Tentato omicidio di Diamante, la Cassazione: «Senza logica l’ordinanza su Novello»

La Suprema Corte annulla con rinvio l’ordinanza del Tdl di Catanzaro che aveva confermato gli arresti domiciliari al presunto esecutore materiale del delitto avvenuto a fine ottobre del 2015 in un bar di Diamante. Per gli ermellini le motivazioni del Riesame non hanno tenuto conto delle testimonianze che non confermavano quanto sostenuto da altri testi, richiamati nella richiesta di misura cautelare avanzata dalla procura di Paola. 

La sentenza è della prima sezione penale della Suprema Corte di Cassazione, che ieri ha depositato le motivazioni con le quali ha annullato con rinvio l’ordinanza del tribunale del Riesame di Catanzaro che ha esaminato mesi fa la posizione cautelare di Alberto Novello, accusato del tentato omicidio di Diamante – avvenuto a fine ottobre del 2015 – in qualità di esecutore mentre l’istigatore, concorrente morale del delitto, sarebbe Mattia De Rose per il quale un’altra sezione della Cassazione ha confermato l’ordinanza del Tdl.
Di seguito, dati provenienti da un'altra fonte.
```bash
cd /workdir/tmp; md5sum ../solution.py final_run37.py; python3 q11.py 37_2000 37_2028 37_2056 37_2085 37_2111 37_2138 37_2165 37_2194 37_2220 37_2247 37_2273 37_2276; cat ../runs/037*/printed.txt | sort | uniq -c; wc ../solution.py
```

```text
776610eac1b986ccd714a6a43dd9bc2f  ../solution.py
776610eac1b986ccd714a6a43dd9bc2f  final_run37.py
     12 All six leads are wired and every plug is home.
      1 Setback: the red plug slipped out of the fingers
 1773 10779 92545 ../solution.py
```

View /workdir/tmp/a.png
Ma è ovvio che alla luce della decisione assunta dal presidente Mariastefania Di Tomassi e del relatore Antonio Cairo il quadro cautelare potrebbe avere un peso diverso nel corso del processo.

LE INDAGINI. La storia giudiziaria di questa inchiesta condotta dalla procura di Paola è tormentata sin dalla sua nascita. I primi colpi di scena arrivano quando i gip di Paola e Cosenza, rispettivamente chiamati ad esprimersi sul decreto di fermo emesso dalla procura tirrenica, scarcerano i due indagati per mancanza di gravi indizi di colpevolezza. Per i carabinieri della Compagnia di Scalea il tentato omicidio sarebbe maturato al termine di una parola di troppo e uno scambio di sguardi tra i due giovani inquisiti e attualmente ai domiciliari e la vittima originaria di San Lucido. Dopo aver discusso animatamente i due giovani si sarebbero separati e mentre la vittima stava facendo la fila per recarsi in bagno alcuni malviventi lo avrebbero raggiunto e avrebbero ripreso la precedente discussione. Dopo poche parole uno dei indagati, per l’accusa Novello, avrebbe estratto una pistola dalla tasca e avrebbe esploso un colpo a bruciapelo sulla vittima che si è accasciato al suolo. L’esplosione del colpo sarebbe stata camuffata dalla musica ad alto volume del locale che avrebbe favorito la fuga dei malviventi a bordo di un’autovettura a loro in uso. V’è da dire, tuttavia, che anche nel momento in cui fu eseguito l’incidente probatorio la posizione dei due indagati non cambiò salvo poi essere cristallizzata – a dire di chi indaga – seguendo le dichiarazioni di alcuni testimoni. Ed è proprio qui che la Cassazione fa sentire il suo peso, decidendo di annullare con rinvio l’ordinanza del Tdl per un nuovo esame. 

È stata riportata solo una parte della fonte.